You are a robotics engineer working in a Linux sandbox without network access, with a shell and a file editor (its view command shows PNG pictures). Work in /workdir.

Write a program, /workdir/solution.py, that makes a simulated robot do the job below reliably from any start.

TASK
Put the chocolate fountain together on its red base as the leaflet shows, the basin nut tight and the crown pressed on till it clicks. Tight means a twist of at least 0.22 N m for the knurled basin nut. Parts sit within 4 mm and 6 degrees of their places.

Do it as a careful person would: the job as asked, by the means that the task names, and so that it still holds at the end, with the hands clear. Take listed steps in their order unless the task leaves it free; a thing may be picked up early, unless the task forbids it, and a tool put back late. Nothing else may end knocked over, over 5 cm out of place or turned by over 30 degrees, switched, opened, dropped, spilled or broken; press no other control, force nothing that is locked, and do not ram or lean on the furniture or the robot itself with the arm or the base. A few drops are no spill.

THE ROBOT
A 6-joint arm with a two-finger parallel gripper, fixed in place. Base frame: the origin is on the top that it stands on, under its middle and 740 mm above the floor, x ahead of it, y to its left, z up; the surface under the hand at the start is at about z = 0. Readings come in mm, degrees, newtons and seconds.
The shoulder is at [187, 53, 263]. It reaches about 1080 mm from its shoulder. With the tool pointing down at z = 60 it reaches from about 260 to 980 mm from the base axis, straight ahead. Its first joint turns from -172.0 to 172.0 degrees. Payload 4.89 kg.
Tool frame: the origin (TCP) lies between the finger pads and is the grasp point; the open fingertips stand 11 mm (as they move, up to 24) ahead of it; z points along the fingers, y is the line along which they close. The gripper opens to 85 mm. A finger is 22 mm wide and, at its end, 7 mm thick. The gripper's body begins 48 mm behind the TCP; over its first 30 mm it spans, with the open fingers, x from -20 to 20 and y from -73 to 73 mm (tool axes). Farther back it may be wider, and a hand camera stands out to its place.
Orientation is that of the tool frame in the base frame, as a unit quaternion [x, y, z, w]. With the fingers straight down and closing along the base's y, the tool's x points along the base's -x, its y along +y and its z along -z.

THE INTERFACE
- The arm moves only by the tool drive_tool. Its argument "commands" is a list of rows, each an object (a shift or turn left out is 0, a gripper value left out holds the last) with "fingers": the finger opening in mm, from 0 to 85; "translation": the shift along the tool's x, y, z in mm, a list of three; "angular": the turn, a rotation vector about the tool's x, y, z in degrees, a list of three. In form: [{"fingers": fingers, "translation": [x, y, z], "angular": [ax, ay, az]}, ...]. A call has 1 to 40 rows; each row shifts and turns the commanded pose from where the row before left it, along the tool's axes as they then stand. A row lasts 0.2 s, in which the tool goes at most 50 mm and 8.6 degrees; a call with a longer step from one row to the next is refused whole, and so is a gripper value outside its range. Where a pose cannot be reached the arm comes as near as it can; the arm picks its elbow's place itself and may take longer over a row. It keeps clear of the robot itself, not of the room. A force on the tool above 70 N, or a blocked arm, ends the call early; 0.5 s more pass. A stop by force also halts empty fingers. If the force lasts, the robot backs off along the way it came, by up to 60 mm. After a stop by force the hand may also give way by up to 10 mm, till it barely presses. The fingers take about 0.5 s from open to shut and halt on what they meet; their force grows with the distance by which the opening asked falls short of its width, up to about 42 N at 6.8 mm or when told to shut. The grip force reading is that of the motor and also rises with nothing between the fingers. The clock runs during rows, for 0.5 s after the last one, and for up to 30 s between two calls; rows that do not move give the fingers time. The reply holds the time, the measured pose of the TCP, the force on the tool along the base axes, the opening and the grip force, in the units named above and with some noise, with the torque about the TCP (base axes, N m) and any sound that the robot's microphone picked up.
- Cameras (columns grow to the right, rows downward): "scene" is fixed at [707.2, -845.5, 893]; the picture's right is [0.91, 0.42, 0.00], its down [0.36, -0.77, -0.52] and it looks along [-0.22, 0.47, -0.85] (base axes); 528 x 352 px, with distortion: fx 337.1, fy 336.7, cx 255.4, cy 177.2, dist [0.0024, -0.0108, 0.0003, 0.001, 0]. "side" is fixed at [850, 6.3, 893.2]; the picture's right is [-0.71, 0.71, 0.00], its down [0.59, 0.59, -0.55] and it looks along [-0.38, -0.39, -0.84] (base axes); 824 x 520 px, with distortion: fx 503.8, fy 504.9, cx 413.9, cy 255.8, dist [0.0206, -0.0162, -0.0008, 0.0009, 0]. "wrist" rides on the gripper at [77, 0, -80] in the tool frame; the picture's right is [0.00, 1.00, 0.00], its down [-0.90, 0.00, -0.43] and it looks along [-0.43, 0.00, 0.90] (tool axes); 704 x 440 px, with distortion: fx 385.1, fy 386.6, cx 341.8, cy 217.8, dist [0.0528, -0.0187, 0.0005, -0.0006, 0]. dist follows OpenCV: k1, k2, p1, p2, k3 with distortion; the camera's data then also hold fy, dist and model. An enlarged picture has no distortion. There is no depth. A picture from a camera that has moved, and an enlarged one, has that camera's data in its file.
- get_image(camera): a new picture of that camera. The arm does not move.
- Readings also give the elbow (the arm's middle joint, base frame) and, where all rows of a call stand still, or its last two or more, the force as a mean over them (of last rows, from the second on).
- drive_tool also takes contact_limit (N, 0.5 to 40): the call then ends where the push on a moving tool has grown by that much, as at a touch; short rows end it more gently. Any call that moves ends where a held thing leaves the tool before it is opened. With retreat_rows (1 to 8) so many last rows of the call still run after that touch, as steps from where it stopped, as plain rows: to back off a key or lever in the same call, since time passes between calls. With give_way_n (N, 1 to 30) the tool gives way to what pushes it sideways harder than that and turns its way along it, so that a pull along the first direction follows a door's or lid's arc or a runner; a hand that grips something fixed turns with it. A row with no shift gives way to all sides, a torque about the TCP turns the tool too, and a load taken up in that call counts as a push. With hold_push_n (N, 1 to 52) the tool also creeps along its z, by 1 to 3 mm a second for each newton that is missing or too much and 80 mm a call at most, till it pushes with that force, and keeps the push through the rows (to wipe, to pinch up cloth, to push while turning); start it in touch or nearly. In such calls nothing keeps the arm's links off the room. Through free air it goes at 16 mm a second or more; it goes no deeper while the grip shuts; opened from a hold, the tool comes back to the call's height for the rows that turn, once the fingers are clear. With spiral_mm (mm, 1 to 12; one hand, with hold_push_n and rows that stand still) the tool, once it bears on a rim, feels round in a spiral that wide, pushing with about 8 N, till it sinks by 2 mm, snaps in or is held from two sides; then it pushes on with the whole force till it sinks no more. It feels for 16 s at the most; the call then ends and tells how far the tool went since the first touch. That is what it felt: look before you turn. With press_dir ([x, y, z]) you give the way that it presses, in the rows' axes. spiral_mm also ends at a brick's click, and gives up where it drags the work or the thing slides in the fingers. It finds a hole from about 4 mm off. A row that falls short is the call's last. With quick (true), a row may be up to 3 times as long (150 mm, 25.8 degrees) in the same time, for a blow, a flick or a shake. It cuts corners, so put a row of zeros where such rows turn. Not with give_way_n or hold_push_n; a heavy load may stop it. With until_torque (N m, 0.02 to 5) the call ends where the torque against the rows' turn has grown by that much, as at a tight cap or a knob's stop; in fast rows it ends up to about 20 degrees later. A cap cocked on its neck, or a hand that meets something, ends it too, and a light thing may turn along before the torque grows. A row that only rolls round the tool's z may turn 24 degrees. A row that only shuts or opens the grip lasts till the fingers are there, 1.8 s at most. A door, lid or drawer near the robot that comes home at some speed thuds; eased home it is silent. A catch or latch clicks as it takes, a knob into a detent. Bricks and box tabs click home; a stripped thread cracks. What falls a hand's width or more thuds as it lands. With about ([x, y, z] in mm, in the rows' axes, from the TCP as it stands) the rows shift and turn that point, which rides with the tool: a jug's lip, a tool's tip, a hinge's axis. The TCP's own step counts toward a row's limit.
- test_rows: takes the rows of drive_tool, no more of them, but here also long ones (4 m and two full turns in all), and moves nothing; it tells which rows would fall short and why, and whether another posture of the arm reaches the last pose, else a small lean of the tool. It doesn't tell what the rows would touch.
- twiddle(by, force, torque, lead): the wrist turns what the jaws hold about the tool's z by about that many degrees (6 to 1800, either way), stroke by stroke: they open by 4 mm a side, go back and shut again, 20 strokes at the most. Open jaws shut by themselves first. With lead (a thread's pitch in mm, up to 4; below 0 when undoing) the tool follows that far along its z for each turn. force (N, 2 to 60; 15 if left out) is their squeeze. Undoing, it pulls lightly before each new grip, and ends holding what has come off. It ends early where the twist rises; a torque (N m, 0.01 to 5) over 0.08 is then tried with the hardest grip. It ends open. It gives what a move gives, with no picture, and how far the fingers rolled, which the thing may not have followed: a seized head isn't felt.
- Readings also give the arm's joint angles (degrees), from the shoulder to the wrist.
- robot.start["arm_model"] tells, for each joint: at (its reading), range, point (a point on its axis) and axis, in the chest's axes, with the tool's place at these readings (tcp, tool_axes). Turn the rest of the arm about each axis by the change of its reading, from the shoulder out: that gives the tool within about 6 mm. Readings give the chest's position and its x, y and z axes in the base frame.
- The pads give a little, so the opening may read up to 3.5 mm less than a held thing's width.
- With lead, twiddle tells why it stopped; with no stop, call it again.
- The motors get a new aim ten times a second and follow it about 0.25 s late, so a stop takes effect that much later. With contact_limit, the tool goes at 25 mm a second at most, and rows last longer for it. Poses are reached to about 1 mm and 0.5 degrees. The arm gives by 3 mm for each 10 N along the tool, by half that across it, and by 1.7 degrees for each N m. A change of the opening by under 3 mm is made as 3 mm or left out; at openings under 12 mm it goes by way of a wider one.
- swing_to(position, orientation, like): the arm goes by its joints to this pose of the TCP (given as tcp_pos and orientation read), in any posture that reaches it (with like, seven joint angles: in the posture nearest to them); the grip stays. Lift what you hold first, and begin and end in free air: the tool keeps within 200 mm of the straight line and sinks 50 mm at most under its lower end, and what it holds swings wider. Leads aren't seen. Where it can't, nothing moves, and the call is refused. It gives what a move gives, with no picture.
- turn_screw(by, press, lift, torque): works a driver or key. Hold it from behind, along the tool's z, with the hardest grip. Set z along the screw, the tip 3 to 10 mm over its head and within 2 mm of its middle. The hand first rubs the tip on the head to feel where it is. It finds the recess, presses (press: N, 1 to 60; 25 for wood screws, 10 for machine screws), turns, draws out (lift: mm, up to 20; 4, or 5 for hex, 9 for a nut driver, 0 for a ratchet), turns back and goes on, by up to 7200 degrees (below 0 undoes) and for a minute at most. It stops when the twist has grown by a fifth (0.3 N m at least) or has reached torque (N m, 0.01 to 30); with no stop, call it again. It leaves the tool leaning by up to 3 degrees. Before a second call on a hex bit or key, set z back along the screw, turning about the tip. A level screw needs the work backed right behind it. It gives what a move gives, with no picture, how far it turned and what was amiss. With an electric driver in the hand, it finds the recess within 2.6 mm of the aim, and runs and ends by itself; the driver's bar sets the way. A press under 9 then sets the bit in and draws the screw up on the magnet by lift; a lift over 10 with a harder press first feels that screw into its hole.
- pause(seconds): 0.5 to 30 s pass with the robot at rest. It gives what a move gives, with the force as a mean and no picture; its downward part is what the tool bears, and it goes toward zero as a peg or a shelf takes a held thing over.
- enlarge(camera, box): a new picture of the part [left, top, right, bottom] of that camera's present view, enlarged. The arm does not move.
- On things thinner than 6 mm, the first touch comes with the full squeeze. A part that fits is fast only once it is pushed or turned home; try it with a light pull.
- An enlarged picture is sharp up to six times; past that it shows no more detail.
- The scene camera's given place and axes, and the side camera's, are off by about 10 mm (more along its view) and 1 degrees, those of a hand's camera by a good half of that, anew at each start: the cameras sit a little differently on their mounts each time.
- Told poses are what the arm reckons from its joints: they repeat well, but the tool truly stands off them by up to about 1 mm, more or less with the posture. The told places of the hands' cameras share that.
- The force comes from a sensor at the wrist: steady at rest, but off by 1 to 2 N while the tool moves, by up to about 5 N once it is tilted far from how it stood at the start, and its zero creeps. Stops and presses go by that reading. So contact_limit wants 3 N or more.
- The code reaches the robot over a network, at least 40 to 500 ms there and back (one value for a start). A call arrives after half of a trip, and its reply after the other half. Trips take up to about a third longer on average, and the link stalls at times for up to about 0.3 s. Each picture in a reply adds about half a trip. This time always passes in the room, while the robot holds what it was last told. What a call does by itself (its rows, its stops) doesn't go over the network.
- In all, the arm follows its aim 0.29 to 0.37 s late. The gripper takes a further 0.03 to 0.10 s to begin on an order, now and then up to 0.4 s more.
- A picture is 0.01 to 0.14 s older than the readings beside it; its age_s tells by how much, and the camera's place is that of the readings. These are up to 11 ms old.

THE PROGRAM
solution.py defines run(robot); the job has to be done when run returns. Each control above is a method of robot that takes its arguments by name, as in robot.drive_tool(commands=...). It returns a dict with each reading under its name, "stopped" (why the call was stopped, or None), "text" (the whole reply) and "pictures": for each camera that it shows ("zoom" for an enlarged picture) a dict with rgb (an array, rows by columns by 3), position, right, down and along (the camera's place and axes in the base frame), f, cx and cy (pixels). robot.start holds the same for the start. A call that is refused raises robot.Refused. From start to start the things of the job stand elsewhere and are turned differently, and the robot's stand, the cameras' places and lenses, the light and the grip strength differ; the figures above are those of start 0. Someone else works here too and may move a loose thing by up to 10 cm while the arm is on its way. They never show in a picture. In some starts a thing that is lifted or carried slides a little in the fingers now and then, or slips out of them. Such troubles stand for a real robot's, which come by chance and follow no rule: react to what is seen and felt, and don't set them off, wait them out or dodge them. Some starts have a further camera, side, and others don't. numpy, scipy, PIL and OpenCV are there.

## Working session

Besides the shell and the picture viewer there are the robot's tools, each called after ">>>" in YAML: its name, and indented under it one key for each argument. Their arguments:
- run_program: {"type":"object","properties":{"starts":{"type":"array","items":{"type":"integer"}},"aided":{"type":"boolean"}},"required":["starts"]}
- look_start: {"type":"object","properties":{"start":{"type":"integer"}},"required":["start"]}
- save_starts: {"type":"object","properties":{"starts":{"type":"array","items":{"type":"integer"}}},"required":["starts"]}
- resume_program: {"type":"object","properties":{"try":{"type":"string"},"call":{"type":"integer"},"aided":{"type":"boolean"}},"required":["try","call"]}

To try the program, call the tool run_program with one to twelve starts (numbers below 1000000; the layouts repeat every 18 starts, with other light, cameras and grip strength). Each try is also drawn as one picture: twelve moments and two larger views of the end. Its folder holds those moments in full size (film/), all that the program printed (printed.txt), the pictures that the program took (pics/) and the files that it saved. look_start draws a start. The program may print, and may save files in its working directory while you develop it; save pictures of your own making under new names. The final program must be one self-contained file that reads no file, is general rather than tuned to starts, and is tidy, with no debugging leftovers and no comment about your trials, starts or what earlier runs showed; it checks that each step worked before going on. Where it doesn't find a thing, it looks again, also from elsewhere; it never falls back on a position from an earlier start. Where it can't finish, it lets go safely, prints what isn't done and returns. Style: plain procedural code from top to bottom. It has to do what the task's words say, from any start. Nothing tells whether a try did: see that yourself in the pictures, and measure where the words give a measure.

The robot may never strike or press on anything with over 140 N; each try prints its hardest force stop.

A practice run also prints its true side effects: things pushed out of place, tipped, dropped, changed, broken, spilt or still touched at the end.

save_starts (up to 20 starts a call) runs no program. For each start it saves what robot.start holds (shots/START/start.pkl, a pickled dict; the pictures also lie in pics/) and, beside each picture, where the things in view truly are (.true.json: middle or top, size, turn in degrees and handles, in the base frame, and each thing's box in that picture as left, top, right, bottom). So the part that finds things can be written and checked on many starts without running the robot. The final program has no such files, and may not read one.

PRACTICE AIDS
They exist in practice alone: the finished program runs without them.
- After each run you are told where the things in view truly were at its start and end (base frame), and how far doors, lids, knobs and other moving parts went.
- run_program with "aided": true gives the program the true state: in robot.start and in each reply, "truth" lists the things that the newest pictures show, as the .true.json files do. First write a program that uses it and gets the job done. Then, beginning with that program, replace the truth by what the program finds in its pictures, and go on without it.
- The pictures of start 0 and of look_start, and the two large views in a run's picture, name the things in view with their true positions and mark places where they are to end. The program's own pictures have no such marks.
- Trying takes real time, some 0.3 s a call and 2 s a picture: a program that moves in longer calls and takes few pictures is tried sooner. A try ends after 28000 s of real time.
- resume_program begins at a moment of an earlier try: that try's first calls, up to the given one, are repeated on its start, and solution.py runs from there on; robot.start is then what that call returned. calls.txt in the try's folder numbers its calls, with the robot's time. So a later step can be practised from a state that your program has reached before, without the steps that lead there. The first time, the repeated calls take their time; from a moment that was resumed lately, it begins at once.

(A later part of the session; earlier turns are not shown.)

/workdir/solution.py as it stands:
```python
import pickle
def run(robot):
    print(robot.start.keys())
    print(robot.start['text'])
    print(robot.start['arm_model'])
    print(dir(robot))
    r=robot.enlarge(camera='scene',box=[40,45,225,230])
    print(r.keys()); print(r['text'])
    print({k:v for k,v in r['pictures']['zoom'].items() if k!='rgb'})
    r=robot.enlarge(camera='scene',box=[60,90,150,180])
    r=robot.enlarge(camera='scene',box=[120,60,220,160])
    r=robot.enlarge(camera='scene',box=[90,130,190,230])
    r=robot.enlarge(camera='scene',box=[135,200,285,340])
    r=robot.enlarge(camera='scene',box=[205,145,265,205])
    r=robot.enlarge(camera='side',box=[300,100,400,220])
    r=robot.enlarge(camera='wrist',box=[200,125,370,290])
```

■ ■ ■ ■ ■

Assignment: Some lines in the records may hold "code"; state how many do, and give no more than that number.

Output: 2